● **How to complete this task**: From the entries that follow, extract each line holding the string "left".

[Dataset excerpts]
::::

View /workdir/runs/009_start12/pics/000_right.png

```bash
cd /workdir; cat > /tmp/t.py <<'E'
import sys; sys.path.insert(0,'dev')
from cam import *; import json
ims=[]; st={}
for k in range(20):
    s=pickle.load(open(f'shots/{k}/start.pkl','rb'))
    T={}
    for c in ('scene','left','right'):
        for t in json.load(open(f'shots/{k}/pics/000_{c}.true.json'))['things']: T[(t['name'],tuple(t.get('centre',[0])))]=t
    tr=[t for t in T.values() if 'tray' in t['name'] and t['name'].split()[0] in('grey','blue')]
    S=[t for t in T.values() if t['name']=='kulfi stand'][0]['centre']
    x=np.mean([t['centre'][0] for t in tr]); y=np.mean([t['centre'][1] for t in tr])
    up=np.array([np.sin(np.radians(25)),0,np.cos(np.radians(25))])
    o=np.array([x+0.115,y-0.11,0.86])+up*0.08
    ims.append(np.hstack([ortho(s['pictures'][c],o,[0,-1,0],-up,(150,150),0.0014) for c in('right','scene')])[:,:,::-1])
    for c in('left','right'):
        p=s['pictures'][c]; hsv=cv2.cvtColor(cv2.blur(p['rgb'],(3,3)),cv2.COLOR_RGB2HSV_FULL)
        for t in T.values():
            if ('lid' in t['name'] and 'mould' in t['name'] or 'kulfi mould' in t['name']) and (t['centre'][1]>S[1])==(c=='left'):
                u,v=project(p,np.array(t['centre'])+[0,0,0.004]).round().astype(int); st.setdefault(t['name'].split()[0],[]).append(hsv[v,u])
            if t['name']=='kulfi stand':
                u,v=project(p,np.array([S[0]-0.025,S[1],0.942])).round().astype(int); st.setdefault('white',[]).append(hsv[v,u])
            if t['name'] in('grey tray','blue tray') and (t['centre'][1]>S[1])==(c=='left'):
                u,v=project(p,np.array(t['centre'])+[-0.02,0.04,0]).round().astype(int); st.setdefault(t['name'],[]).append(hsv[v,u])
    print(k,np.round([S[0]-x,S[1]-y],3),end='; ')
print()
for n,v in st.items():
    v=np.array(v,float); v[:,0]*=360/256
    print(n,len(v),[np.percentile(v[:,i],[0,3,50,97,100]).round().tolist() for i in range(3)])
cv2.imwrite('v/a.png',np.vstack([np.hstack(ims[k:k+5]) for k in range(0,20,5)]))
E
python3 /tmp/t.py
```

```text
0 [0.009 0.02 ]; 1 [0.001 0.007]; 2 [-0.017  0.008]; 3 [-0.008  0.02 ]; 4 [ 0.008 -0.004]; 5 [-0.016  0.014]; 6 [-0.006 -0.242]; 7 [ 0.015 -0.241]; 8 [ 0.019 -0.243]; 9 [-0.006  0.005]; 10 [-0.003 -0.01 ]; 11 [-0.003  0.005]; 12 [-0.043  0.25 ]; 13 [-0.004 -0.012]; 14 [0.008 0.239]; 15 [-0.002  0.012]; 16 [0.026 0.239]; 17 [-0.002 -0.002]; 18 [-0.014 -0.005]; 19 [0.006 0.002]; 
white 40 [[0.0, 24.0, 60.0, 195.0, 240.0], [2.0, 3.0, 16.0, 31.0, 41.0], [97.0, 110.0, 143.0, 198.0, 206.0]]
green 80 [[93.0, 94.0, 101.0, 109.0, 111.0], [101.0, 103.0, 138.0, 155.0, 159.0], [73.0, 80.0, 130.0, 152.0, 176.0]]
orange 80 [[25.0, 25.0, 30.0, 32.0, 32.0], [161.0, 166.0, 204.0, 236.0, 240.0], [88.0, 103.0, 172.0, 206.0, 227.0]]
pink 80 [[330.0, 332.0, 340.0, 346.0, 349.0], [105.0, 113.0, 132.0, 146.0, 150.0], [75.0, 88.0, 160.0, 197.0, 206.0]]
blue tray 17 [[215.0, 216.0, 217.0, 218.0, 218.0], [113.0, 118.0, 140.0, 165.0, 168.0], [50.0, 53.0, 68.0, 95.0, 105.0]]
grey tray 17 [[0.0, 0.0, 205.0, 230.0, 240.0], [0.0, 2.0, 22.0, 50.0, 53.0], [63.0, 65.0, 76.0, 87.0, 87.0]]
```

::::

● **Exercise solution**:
    for c in ('scene','left','right'):
    for c in('left','right'):
            if ('lid' in t['name'] and 'mould' in t['name'] or 'kulfi mould' in t['name']) and (t['centre'][1]>S[1])==(c=='left'):
            if t['name'] in('grey tray','blue tray') and (t['centre'][1]>S[1])==(c=='left'):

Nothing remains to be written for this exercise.